[Interest] can the QRegExpEngine cache acces objects belonging to an unloaded library during global destruction?

Thiago Macieira thiago.macieira at intel.com
Mon Jan 29 22:12:44 CET 2018


On segunda-feira, 29 de janeiro de 2018 12:53:21 PST René J. V. Bertin wrote:
> Thiago Macieira wrote:
> > The plugins aren't unloaded when you call unload(), but they are unloaded
> > when the application exits. There's no way to avoid that.
> 
> I guess not, no, though I'm not sure if Qt has do do the unloading and
> releasing itself (as opposed to just telling the plugins to prepare for
> being unloaded). I don't think there are still OSes out there that will
> leave dangling plugins in memory after unloading the app that loaded them.

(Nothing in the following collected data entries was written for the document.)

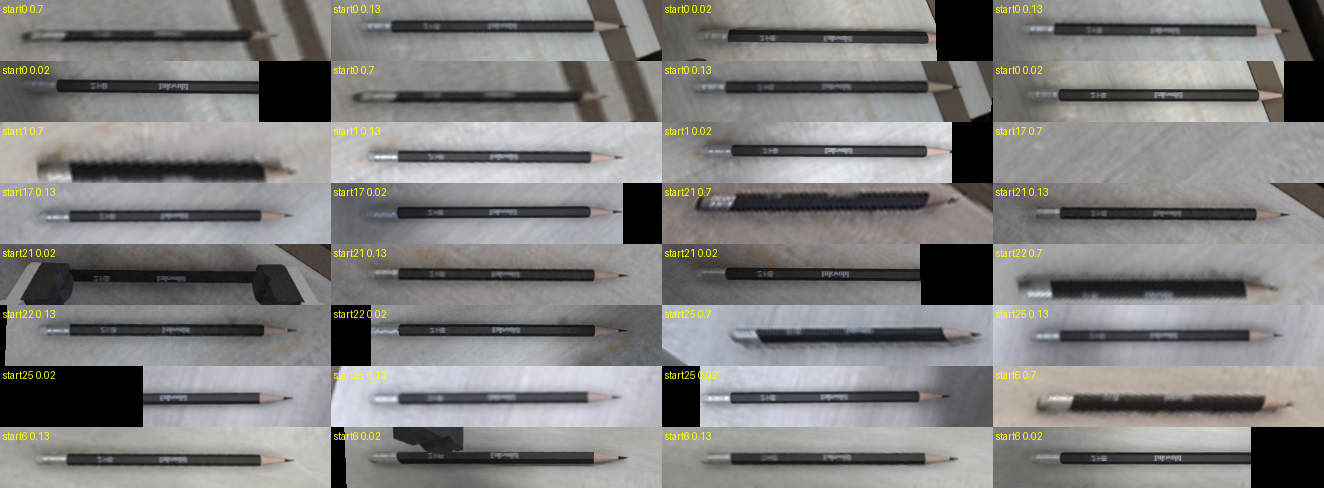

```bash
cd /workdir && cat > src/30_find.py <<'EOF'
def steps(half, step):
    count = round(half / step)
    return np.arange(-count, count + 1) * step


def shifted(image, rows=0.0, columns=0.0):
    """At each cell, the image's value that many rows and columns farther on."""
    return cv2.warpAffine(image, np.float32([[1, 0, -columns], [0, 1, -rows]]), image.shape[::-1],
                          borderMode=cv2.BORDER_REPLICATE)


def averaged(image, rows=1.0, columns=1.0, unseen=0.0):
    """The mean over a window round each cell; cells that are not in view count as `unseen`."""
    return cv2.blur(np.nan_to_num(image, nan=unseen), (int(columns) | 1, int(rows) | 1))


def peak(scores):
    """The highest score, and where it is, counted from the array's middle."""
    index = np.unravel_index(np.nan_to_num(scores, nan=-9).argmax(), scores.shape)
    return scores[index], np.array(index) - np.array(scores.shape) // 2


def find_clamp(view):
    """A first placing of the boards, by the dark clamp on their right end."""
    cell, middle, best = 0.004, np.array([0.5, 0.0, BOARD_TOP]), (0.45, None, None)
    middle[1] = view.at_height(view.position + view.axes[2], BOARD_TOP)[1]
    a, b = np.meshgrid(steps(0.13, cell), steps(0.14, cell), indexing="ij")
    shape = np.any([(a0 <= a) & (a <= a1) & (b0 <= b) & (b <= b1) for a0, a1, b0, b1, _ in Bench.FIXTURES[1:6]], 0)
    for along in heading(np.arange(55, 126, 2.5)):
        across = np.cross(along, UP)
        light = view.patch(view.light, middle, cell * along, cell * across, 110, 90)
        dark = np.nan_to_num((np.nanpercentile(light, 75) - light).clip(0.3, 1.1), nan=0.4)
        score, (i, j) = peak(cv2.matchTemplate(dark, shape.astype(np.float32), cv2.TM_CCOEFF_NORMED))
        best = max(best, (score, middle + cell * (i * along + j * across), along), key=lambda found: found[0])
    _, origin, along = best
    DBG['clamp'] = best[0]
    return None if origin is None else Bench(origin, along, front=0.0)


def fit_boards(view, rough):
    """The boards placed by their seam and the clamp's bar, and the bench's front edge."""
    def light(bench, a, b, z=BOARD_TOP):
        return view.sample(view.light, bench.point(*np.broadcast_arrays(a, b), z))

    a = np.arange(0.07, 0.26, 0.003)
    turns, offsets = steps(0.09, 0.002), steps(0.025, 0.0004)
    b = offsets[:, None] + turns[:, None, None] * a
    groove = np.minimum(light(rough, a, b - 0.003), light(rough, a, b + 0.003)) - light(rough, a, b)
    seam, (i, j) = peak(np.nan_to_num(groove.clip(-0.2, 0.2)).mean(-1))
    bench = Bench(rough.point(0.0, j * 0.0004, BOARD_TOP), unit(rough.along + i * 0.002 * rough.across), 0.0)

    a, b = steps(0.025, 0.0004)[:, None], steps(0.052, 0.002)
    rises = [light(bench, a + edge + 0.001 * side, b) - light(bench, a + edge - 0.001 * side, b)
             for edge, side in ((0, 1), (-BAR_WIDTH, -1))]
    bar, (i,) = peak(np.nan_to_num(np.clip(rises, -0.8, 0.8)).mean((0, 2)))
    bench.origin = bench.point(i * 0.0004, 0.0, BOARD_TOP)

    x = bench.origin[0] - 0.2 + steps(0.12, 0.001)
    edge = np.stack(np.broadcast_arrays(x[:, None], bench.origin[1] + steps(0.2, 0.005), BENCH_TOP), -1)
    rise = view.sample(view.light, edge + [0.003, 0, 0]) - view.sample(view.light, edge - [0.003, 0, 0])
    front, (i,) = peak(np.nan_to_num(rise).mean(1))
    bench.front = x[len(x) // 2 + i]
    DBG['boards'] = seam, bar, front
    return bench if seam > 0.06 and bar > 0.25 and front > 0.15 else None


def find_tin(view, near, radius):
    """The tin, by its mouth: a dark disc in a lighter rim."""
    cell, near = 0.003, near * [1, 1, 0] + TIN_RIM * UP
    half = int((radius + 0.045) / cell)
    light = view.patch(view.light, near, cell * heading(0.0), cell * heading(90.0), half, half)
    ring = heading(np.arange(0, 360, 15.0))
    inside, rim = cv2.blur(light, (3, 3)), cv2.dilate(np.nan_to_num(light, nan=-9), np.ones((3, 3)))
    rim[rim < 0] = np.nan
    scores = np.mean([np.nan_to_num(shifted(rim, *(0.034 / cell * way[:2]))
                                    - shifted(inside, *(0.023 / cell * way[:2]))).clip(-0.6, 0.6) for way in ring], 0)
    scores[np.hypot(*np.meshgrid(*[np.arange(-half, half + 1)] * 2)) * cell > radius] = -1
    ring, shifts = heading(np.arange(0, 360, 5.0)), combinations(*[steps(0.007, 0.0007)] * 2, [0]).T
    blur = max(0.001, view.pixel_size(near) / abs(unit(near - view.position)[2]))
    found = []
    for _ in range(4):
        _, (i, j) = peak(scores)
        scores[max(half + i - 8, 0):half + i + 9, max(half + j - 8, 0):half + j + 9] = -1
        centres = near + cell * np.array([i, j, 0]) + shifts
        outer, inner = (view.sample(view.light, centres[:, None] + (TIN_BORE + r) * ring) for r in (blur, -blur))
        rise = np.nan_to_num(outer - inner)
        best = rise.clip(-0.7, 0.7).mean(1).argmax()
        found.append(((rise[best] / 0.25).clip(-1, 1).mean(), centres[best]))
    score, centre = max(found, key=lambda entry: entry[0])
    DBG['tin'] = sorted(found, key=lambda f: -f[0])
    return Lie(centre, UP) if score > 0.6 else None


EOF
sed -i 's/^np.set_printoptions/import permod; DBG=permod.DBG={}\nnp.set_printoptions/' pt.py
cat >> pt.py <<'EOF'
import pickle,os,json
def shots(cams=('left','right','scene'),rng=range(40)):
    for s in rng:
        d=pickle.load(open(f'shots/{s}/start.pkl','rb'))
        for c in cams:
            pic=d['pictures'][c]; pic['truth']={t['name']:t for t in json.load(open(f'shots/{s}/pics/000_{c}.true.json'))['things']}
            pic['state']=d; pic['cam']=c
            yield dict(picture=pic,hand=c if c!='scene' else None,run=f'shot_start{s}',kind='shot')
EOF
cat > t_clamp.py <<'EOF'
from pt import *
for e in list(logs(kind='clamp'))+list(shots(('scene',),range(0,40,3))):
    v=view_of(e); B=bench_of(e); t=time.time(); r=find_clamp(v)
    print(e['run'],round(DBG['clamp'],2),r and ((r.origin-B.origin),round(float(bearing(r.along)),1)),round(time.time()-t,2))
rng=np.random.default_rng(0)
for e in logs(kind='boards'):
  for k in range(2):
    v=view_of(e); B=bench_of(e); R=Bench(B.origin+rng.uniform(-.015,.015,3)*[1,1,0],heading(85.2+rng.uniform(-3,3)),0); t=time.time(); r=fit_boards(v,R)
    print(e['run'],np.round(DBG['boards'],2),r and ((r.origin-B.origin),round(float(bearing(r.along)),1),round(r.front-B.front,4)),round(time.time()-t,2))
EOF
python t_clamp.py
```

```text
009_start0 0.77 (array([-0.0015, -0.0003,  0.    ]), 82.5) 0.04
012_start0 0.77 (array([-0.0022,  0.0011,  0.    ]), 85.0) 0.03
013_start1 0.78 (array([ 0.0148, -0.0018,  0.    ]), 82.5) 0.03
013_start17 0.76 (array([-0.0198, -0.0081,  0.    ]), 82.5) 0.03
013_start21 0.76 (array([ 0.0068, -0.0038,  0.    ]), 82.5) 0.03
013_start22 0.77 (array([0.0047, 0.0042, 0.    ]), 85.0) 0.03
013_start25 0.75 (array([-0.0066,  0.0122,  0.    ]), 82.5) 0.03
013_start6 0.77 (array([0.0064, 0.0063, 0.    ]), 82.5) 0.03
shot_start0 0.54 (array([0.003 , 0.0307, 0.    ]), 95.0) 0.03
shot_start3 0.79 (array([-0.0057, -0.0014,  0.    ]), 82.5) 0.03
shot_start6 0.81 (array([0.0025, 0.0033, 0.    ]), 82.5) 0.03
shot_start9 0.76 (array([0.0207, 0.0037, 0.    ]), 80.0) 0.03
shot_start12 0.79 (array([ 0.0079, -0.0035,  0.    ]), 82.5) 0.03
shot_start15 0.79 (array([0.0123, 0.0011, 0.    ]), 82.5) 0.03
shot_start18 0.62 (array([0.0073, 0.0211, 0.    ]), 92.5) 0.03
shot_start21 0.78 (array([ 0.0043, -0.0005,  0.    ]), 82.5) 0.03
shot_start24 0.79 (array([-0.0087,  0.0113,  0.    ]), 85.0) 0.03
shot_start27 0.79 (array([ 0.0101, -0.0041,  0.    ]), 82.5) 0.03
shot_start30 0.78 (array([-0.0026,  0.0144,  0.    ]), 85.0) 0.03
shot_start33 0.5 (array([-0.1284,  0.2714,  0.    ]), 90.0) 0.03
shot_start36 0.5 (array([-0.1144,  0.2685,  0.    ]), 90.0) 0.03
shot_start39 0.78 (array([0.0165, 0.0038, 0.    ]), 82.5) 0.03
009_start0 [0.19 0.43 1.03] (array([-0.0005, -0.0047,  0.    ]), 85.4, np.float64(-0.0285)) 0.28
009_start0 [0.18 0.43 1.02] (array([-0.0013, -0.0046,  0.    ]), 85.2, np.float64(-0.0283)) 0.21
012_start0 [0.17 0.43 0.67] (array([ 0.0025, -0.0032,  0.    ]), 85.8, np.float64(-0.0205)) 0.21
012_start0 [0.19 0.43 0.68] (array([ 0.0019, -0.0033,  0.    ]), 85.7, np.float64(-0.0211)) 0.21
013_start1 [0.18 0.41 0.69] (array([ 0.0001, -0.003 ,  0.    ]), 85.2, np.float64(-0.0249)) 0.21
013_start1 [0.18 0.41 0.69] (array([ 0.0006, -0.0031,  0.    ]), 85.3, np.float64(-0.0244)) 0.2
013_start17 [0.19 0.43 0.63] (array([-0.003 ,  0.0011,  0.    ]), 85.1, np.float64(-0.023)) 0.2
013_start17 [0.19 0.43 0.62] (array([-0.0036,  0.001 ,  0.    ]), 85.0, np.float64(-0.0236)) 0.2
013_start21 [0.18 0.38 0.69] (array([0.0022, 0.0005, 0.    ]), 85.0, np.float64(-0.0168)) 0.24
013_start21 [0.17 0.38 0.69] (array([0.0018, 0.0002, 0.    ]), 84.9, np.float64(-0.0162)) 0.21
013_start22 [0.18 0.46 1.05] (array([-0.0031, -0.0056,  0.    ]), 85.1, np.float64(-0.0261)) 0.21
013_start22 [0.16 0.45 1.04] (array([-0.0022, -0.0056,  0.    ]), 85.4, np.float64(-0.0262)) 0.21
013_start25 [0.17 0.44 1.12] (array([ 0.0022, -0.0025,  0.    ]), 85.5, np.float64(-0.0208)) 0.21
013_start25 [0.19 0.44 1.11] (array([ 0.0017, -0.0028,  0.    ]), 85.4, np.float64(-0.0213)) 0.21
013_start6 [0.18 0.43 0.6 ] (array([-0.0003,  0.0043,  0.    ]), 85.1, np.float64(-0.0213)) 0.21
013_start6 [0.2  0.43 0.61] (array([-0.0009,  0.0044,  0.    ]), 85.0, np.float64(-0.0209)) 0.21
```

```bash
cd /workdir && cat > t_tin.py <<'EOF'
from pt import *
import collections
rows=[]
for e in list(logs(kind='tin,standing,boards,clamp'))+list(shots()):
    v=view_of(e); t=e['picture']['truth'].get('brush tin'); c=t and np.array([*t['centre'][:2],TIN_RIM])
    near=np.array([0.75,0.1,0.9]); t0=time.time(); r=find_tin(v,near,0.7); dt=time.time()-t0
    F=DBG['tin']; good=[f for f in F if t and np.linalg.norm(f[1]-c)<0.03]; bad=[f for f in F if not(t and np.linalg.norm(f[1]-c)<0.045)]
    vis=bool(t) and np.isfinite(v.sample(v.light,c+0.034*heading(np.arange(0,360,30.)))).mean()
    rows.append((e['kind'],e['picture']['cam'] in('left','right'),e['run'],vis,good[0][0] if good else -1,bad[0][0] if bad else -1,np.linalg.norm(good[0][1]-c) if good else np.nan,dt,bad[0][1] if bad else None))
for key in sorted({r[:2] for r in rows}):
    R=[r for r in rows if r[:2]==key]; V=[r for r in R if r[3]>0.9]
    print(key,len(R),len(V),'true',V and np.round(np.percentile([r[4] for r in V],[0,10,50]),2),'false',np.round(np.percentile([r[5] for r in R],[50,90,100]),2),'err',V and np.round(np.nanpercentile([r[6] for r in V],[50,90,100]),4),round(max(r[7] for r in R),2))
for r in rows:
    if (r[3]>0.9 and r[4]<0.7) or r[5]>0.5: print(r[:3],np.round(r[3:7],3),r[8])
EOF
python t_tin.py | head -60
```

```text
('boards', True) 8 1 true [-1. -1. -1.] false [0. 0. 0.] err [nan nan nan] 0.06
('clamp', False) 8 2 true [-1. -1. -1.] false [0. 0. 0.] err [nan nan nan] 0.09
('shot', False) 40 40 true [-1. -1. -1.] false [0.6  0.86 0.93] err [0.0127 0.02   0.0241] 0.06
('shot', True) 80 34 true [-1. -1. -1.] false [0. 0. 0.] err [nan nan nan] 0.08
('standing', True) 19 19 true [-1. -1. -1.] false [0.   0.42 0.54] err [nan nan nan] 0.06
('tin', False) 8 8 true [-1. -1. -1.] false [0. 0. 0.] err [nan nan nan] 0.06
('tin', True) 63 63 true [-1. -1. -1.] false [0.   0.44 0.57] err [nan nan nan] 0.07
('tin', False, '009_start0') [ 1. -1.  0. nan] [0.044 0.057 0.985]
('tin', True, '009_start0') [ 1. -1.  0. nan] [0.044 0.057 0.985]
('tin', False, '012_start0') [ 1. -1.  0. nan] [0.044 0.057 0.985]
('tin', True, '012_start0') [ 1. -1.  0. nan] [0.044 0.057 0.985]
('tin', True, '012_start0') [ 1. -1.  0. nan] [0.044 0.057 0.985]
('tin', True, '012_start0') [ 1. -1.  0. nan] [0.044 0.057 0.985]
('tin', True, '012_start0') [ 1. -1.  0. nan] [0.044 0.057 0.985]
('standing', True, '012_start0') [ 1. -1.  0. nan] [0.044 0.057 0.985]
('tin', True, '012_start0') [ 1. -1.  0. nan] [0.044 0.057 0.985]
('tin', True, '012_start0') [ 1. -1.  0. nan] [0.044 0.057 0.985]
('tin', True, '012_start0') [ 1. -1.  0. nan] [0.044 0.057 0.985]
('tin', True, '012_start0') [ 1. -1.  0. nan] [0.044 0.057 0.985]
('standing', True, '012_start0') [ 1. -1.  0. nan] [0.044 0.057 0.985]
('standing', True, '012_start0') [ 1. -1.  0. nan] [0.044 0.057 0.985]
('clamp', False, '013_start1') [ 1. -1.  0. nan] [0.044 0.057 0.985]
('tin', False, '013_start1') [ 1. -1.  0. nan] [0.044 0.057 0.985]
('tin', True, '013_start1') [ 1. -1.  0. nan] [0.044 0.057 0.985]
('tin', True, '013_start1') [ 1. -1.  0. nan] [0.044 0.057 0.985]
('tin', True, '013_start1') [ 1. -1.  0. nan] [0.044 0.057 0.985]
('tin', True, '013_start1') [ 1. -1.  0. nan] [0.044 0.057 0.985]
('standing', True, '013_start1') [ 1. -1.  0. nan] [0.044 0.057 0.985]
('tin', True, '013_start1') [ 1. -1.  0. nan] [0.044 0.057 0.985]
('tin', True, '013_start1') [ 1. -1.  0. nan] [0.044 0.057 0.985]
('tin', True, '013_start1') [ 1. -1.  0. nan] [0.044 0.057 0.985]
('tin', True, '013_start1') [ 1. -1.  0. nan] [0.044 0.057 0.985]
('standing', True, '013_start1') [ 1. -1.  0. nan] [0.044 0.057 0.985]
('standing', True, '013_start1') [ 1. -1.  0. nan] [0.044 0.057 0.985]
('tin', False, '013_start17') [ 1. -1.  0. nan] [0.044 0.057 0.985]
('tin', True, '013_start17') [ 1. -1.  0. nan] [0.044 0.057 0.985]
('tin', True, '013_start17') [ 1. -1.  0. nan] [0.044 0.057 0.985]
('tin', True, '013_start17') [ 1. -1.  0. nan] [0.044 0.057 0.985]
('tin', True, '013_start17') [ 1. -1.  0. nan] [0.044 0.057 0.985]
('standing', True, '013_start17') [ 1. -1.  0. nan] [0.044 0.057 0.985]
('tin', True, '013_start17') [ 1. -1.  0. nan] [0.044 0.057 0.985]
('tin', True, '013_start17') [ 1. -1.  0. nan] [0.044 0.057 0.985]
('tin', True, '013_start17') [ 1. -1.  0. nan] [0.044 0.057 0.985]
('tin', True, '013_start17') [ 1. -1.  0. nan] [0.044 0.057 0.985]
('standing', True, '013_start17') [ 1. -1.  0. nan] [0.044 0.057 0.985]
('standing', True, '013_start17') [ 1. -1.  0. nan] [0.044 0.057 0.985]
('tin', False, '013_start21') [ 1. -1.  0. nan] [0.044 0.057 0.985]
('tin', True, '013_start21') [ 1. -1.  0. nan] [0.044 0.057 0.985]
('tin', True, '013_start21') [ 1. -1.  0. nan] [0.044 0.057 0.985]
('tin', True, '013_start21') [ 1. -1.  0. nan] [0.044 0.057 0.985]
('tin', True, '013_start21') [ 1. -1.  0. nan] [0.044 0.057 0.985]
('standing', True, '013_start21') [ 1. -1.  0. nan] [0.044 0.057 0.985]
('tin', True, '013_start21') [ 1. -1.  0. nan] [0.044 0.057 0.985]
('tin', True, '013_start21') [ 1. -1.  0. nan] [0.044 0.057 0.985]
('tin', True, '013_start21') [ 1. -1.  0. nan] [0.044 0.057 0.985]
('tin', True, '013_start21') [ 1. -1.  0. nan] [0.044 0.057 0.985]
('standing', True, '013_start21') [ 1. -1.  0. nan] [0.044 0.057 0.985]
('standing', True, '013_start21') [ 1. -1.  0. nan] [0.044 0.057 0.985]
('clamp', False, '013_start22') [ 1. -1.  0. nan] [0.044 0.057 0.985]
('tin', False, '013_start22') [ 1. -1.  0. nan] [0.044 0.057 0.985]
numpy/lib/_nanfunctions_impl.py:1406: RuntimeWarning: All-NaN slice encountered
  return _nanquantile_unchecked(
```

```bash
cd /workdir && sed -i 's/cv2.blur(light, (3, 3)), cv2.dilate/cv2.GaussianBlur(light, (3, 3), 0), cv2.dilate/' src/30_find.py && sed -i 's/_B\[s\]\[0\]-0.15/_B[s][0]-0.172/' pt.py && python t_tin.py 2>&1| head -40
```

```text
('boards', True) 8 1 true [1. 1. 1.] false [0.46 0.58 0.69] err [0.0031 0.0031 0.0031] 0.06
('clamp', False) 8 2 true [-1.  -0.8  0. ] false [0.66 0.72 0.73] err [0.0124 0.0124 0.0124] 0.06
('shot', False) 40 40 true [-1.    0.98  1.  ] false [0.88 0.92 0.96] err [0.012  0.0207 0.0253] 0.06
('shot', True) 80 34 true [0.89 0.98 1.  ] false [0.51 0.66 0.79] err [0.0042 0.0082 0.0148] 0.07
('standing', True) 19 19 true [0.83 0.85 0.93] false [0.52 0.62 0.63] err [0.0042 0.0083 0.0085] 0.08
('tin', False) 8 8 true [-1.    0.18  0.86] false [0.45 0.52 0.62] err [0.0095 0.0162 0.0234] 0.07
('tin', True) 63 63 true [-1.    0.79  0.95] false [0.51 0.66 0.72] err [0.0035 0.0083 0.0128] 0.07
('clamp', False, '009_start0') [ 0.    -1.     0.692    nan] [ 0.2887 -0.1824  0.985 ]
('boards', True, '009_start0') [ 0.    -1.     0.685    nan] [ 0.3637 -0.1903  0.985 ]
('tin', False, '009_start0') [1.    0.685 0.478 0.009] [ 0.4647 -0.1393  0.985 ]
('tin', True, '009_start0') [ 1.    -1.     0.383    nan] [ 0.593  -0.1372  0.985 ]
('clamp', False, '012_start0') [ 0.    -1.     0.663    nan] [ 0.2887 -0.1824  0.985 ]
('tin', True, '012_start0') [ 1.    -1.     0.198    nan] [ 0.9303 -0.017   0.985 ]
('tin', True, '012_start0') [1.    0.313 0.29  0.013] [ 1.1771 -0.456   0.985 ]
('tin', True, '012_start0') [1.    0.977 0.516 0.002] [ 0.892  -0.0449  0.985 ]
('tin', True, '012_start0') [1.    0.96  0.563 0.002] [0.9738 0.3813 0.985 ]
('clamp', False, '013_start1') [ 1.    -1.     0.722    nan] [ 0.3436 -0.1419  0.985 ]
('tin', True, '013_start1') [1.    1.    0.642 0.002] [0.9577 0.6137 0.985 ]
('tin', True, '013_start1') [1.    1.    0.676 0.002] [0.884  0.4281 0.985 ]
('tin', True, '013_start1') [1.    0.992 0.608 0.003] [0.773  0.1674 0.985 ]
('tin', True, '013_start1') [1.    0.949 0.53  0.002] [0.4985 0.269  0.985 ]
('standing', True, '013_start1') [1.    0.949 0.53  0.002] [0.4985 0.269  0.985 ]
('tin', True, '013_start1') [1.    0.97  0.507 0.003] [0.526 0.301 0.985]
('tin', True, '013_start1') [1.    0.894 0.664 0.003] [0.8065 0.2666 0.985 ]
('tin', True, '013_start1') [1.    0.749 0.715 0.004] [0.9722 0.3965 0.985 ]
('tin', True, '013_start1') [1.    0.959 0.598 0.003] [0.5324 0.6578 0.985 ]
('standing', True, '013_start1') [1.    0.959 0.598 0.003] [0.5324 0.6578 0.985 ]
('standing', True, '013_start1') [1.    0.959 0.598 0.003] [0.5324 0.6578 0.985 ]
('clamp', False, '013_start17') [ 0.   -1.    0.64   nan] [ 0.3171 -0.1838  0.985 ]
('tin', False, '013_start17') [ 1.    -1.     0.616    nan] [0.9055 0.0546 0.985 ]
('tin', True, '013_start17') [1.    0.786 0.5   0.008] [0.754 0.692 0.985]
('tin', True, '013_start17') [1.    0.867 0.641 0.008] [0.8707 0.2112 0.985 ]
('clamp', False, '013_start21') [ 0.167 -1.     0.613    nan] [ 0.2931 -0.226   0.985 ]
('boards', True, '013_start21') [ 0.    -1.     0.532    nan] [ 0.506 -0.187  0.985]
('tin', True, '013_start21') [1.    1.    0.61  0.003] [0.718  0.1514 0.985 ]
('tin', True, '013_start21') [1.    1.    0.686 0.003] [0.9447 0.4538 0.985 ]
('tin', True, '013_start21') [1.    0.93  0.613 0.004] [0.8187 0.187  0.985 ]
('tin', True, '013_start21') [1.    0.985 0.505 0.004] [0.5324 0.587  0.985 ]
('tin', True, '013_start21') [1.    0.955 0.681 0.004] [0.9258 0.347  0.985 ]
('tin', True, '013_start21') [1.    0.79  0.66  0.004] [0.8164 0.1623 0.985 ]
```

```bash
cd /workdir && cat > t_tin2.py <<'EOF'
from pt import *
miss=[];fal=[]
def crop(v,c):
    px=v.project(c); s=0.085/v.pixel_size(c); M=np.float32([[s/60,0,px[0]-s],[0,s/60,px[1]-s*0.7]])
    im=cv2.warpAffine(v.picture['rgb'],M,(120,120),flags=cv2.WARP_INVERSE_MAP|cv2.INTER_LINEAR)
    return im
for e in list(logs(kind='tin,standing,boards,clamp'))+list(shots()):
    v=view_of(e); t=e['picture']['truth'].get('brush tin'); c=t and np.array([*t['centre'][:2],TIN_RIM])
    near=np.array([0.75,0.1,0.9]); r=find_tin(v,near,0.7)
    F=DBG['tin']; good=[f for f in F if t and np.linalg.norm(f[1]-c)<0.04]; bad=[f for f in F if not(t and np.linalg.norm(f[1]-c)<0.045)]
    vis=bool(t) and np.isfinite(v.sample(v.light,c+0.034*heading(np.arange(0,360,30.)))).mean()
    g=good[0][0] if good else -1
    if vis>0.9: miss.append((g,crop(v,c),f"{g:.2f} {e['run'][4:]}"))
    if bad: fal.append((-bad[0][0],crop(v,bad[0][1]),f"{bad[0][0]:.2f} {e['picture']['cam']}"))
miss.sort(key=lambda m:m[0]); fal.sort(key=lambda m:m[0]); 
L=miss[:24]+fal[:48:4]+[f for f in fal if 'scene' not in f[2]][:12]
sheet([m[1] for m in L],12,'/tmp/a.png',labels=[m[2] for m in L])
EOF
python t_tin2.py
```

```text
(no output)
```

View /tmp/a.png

QLibrary actually unloads them specifically as part of the QtCore global 
destruction, except if you're using glibc on Linux:

#ifdef __GLIBC__
                // glibc has a bug in unloading from global destructors
                // see https://bugzilla.novell.com/show_bug.cgi?id=622977
                // and http://sourceware.org/bugzilla/show_bug.cgi?id=11941
                lib->unload(QLibraryPrivate::NoUnloadSys);
#else
                lib->unload();
#endif

The thinking was that the danger of using pointers to static date of libraries 
and plugins already unloaded. After all, if QtCore is destroying itself, it's 
only QtCore code itself that is being run.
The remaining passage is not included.